Nelly Furtado | My Junos moment

We asked Nelly Furtado to revisit her 2007 Junos hosting gig and asked her what she learned from it before hosting again in 2024.

Canadian rap legend Maestro Fresh Wes, aka Wesley Williams, will also make an appearance to be inducted into the Canadian Music Hall of Fame.

His album Symphony indeed made him the first black Canadian artist to record a platinum album and won the first-ever Juno for rap recording of the year in 1991. Williams told CBC Music that the year he won this historic Juno, he was inspired by Leonard Cohen’s induction.

“Who would have believed it back then?” » Williams said. “That’s the memory I had in mind, you know. And now here I am, doing something he must have done years ago.”

A man dressed in a white blazer and black pants poses on a red carpet.
Maestro Fresh Wes will be inducted into the Canadian Music Hall of Fame on Sunday. (CARAS/iPhoto)

Toronto R&B sensation Daniel Caesar and Ottawa Talk newcomer are among the most important artists to watch this year, with five nominations each, including both for album of the year.

Calgary pop singer Tate McRae could score her first win, with three nominations, adding to her previous nine Juno nominations, while Amanda Marshall, who rose to fame in the 1990s, could break her Juno curse with his 12th career nomination.

A man holds up an award statue while speaking into a microphone.
Daniel Caesar holds up his award at the 2018 Junos in Vancouver. César is nominated for five awards this year. (Darryl Dyck/Canadian Press)

Veteran country star Shania Twain, meanwhile, will have the chance to add to her 13 Juno wins with two nominations this year.

New faces to watch include Markham, Ont., actor-turned-rapper Connor Price, who is up for three awards, as well as Toronto pop singer Lu Kala and Surrey, B.C.-based Punjabi pop singer, Karan Aujla, with two nominations each. .

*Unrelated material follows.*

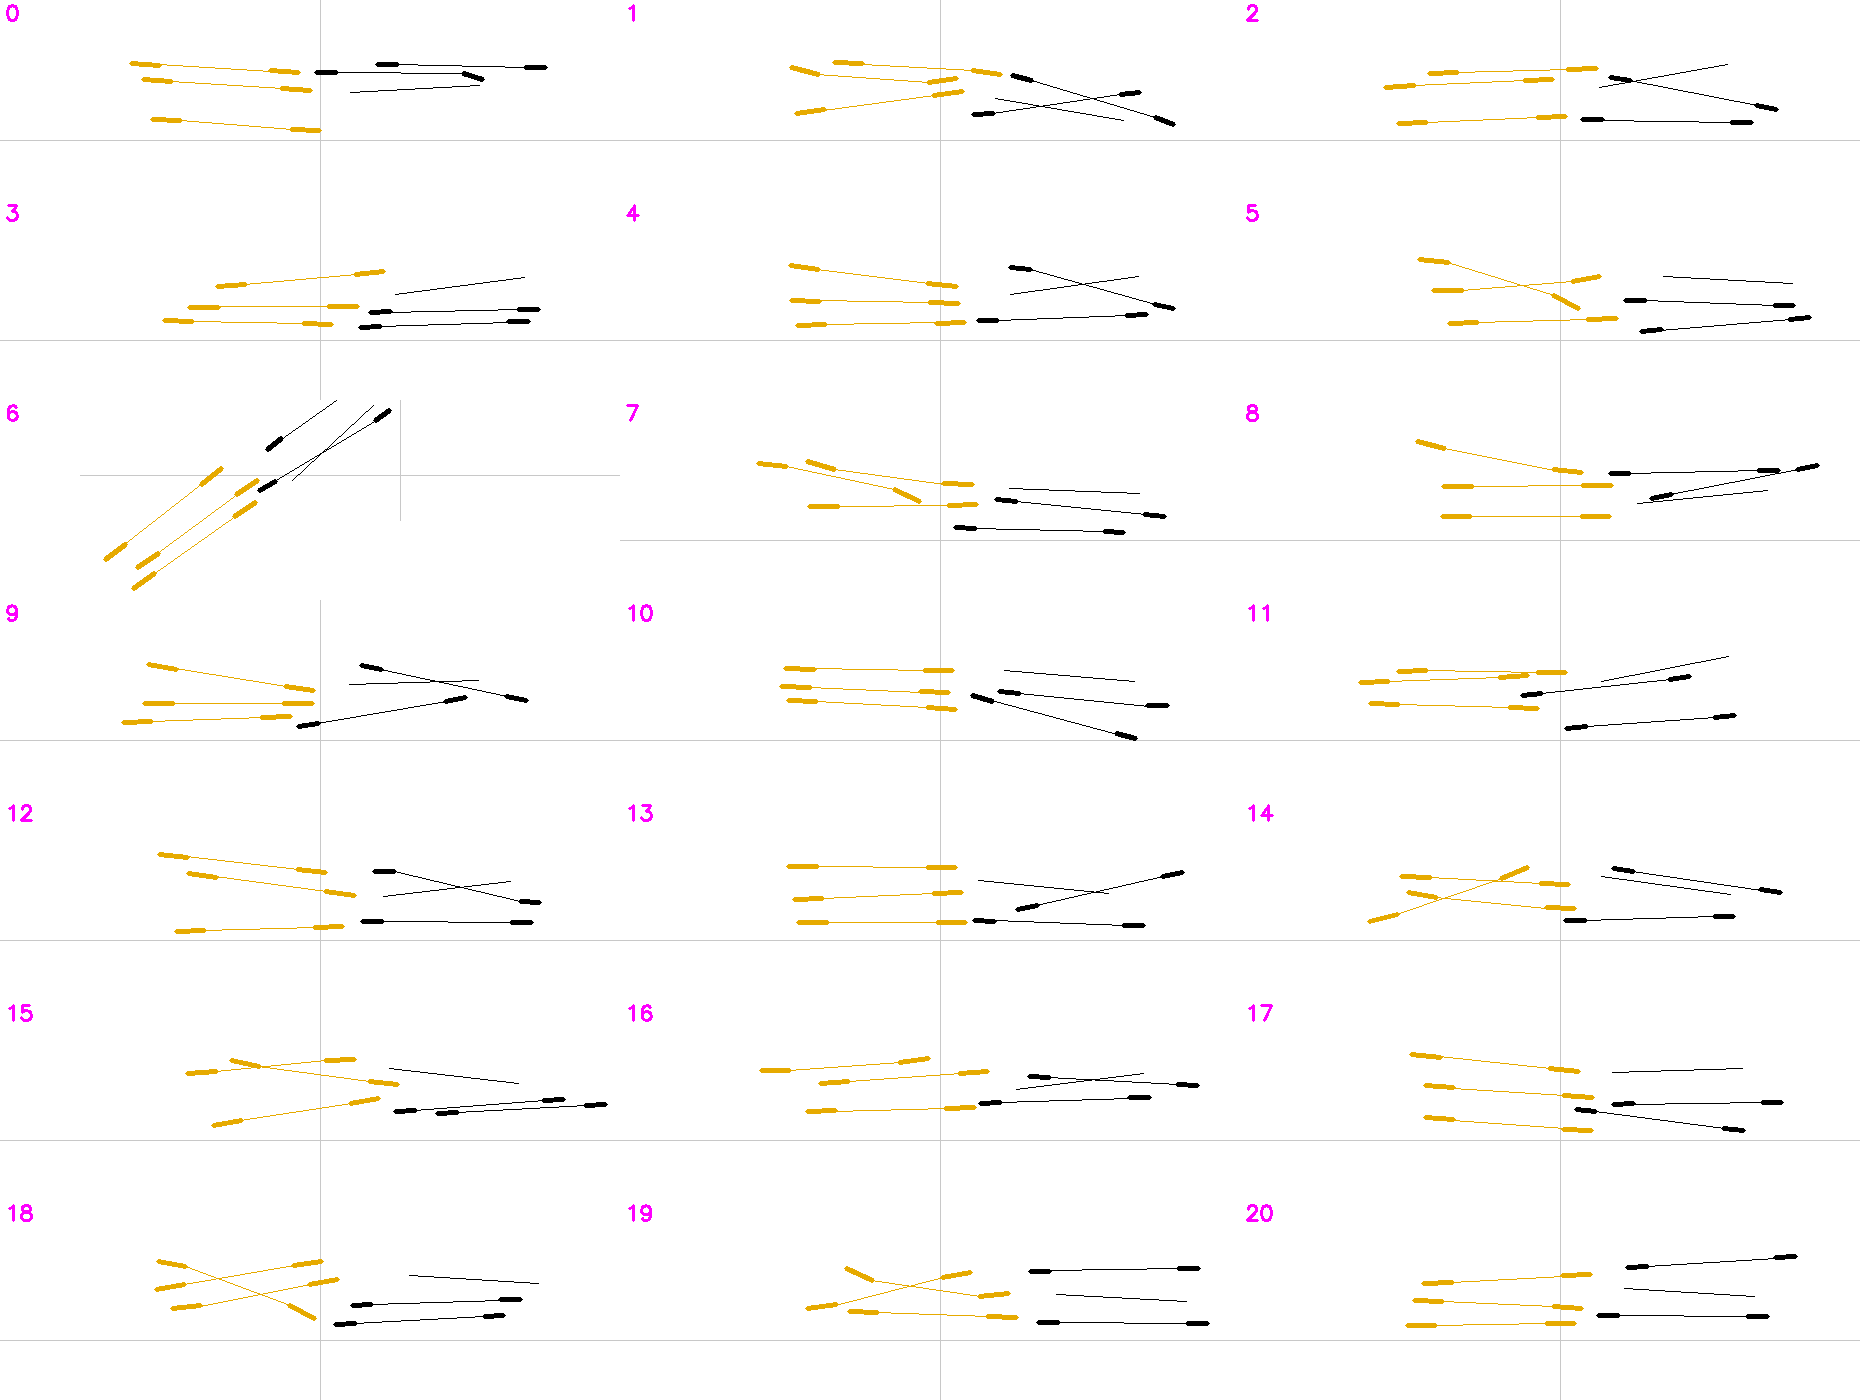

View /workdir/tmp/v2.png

The Saturday evening ceremony, where more than 40 Junos will be awarded before the main event on Sunday, will be co-hosted by Aba Amuquandoh, host of This hour has 22 minutes and host of The best in miniatureand Damhnait Doyle from CBC Music, and will be broadcast live at cbcmusic.ca/junos starting at 5 p.m. ET/6 p.m. AT.

The Sunday show will air live across Canada starting at 8 p.m. ET/9 p.m. AT on CBC-TV, CBC Gem, CBC Radio One, CBC Music, CBC Listen and worldwide on cbcmusic.ca/junos and CBC Music Youtube page.